Using your loan for the wrong purpose could get you into a lot of trouble, so we think that the best option is to not even think about using the business loan for anything other than the business itself.
However, if you’re really struggling with personal finance, it can be difficult to follow this rule.
So, if your business is structured as a sole trader and you are considering using the money for personal reasons, make sure that you read your contract carefully, multiple times to protect yourself from getting into trouble with the lender.
Is it easier to get a personal or business loan?
It’s a well-known fact that business loans require you to match a checklist of criteria to ensure that you’re eligible for the loan. You’ll need to pass a credit check as well as a number of other affordability factors.
Some startup businesses find it troublesome to secure a loan when they have a lack of track record or credit history to show the lenders. The trouble is that they cannot gain this without funding, but they cannot access funding without proof that they can pay the money back.
However, there are business loans available for startup businesses so it is not completely unachievable for you to obtain. These tend to be easily accessible for new businesses and entrepreneurs.
Personal loans tend to be much easier to qualify for than business loans. A lender will look at your credit score and income before determining whether you qualify for their loan. This allows you to include more sources of income on your application, such as a 9-to-5 job or property investment.
These additional sources of income might make the lender more likely to offer you the loan that you’re looking for. You can argue that the personal loan is to supplement your business income rather than being just used for the business itself.
The reason why you might need to have a workaround is that some lenders don’t want to offer you a loan that is going to be used for business purposes when the terms specify that it is for personal use. This is the same for business loans being used for personal use.
Due to this, if you’re opting for a personal loan for business reasons, it’s best to let your lender know beforehand so that you can avoid any legal issues in the future.
As we said before, we believe that it’s best to keep your personal and business finances separate to avoid any issues down the road, but it’s ultimately up to you how much you want to cross this line.

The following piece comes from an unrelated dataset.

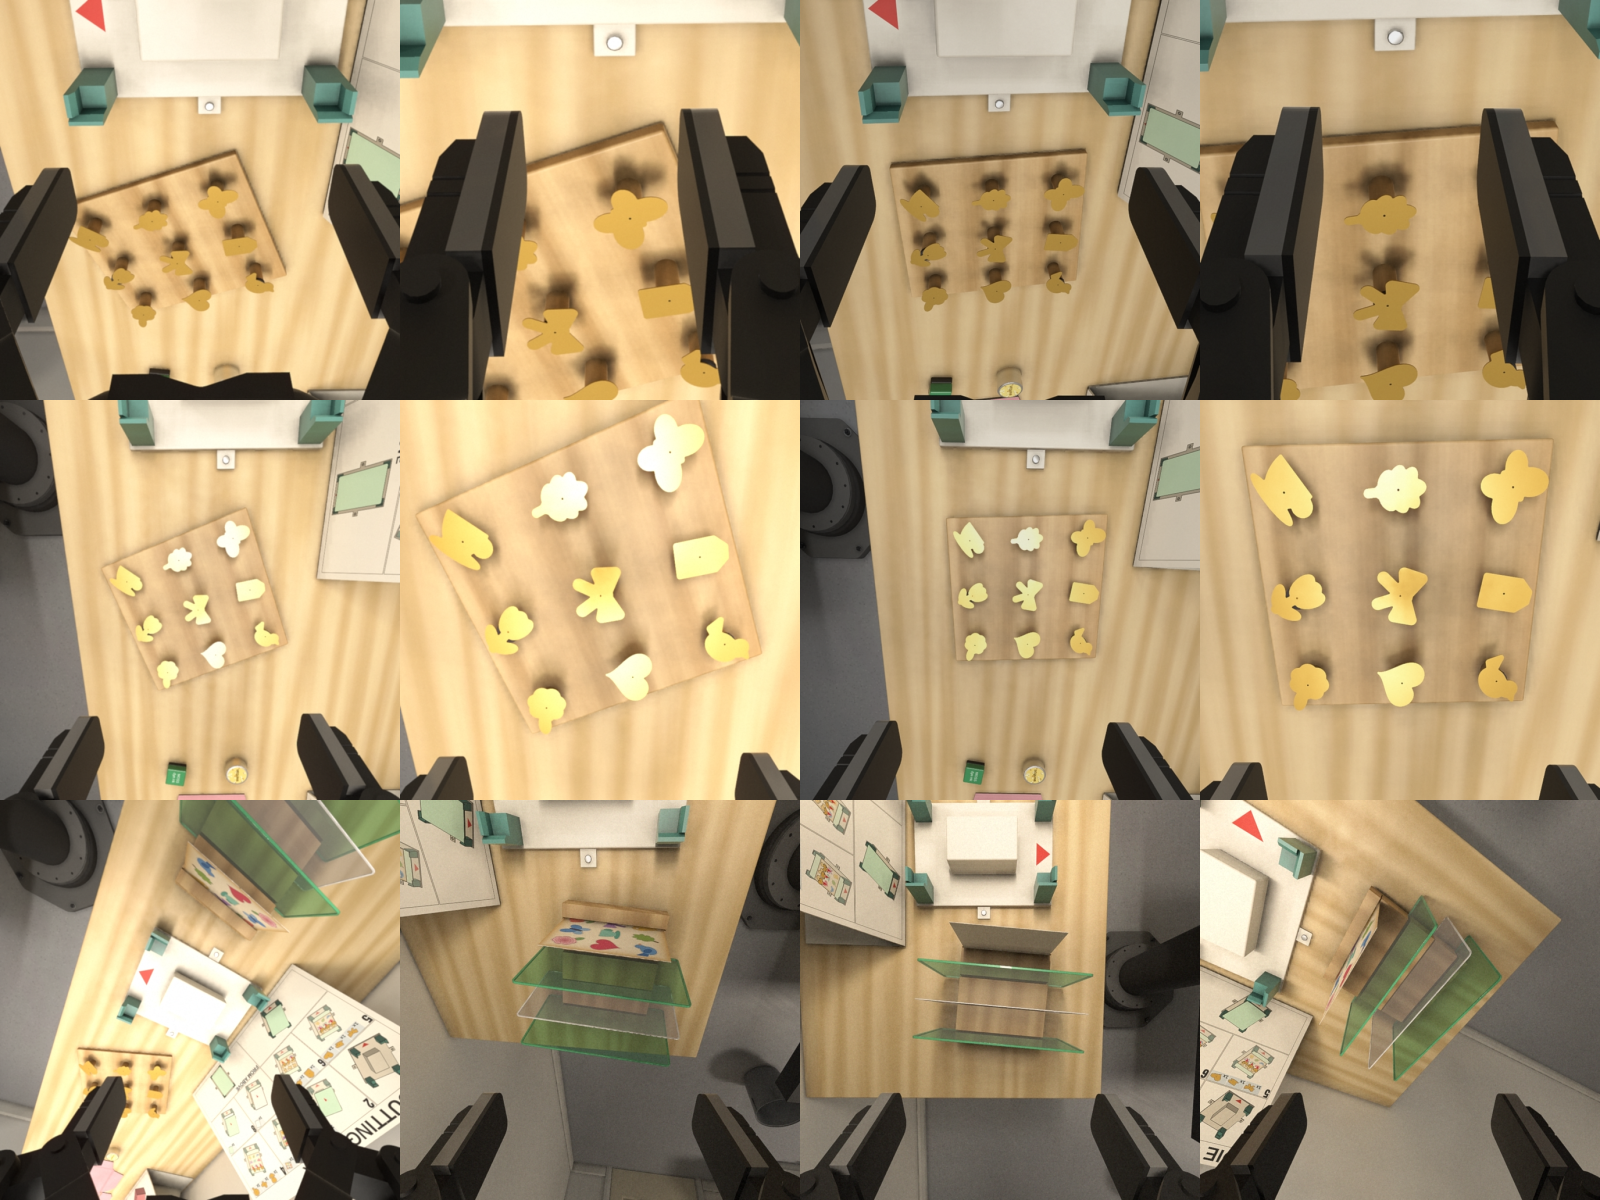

To sum up, a personal loan is easier to obtain because you only have to show the lender your credit history and income, which can be accumulated from numerous different sources to make it look more impressive.
On the other hand, a business loan might require you to show the lender lots more information about the business such as reports on how the business is running.
If you don’t have sufficient data, you’ll find it much harder to obtain a business loan and might even be rejected from your application.
Despite this, there is a startup business loan that you can opt for which seems to be no harder to obtain than a personal loan.
If you’re a startup business, you might even find it easier to apply for the startup business loan than the personal loan as you won’t need to prove to the lender what you’re using the money for.